TANA DE ZULUETA. Signor Presidente, mi ritengo soddisfatta. Non c'èPag. 79dubbio che il Governo abbia tentato in tutte le sedi di avere le notizie che cercavamo.
Volevo, però, più in generale fare un'osservazione per quanto riguarda i nostri rapporti con la Libia. L'Italia ha spesso sottolineato di avere una buona collaborazione con la Libia nella lotta all'immigrazione irregolare. Purtroppo, non conosciamo i termini di questi accordi in quanto non sono mai stati illustrati in sede parlamentare e questa opacità, in questo caso, è di intralcio a una migliore collaborazione, ad esempio alla possibilità di rintracciare persone scomparse.
Vorrei cogliere questa occasione per sottolineare che, l'Italia, in sede europea, ha siglato un accordo per partecipare all'operazione Frontex, che è un'operazione di collaborazione per la lotta all'immigrazione irregolare in mare. Tale accordo, fino ad oggi, è stato operativo solo sulla costa africana occidentale (da cui erano partiti i migranti verso le Canarie). Chiedo per questo con urgenza - anche il sottosegretario Craxi ha ricordato che è urgente migliorare la risposta, per quanto riguarda il soccorso mare dei migranti - che tale accordo sia esteso.
È importante che la lotta all'immigrazione irregolare dia tutte le garanzie, per quanto riguarda la tutela dei diritti e dell'incolumità delle persone che potrebbero essere intercettate; se fossero di fatto respinte verso la Libia, si creerebbe un grosso problema.
So che l'Italia vuole coinvolgere la Libia nell'operazione Frontex, però ritengo che sia molto importante che tale coinvolgimento avvenga secondo le norme stabilite dalle Convenzioni internazionali, per quanto riguarda la tutela dei diritti umani e, soprattutto, per quanto riguarda la protezione dei rifugiati.
Credo che, su questo fronte, non solo sia necessario richiamare l'Eritrea - come ha detto il sottosegretario Craxi - al pieno rispetto dei diritti umani; tale richiamo vale anche per la Libia, Paese nel quale - come sappiamo - sono state condannate a morte sei infermiere bulgare; esse non hanno potuto accedere ad un giusto processo, insieme a un medico palestinese e avrebbero subito anche delle torture.
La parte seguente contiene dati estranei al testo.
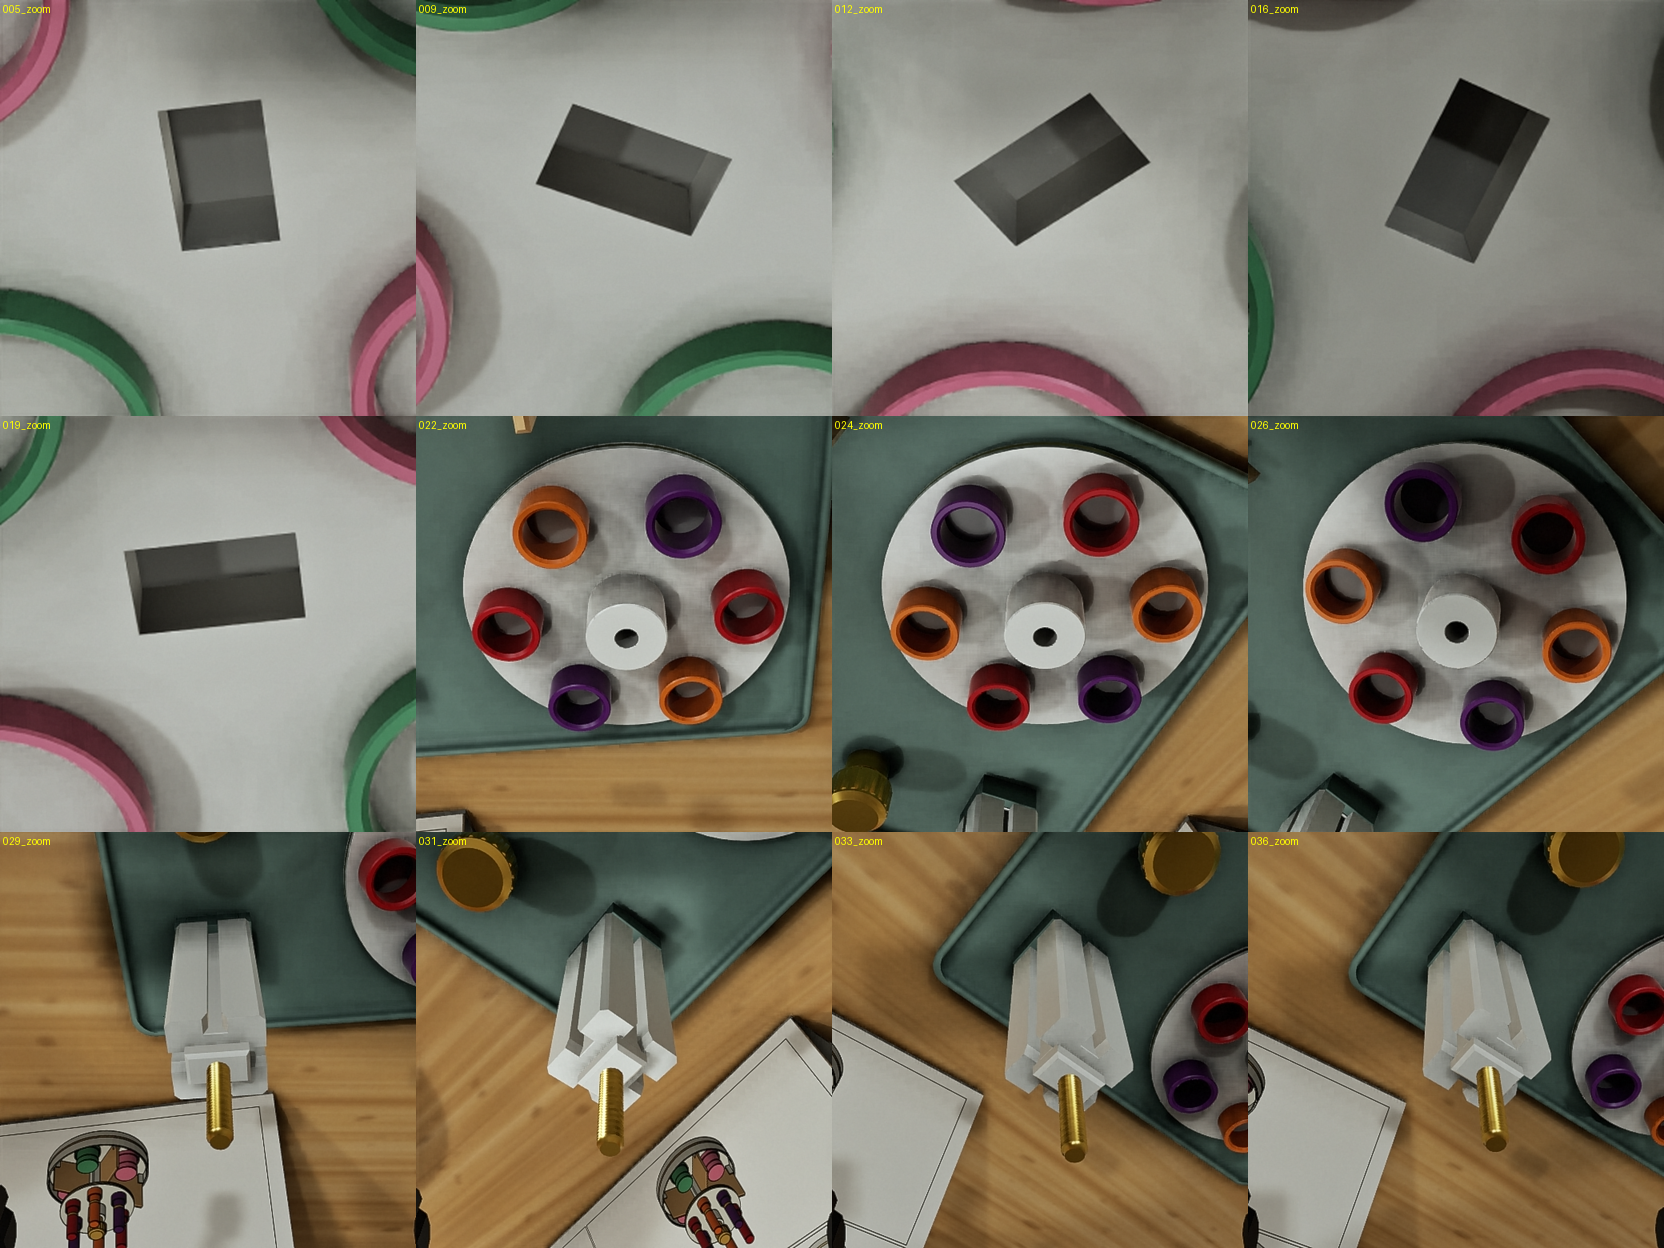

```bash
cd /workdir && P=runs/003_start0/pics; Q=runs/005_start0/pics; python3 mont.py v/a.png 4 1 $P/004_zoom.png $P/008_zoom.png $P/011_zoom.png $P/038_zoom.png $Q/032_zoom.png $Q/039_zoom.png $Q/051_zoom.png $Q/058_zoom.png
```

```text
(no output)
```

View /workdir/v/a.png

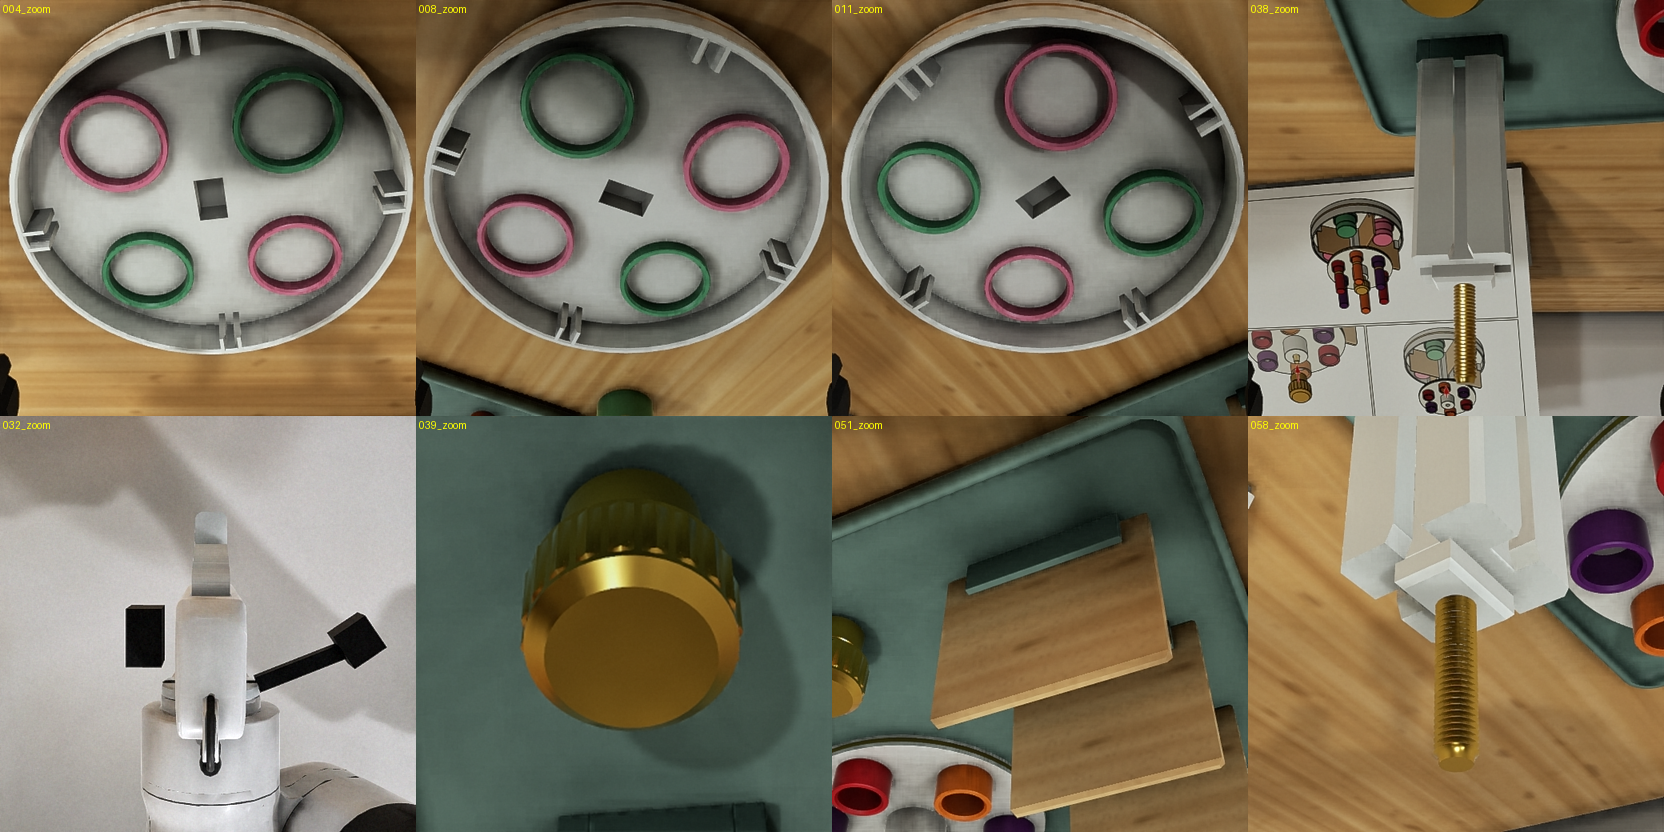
Il quadro, quindi, non è affatto rassicurante, se si vuole trasformare la Libia in un partner nella gestione dell'immigrazione.
Chiedo al Governo se possa continuare a tenere viva l'attenzione per quanto riguarda queste persone - nella speranza che si riesca a rintracciarle - e, soprattutto, se sia possibile tener fermo il punto, per quanto riguarda le garanzie per i diritti umani, anche nei confronti della Libia.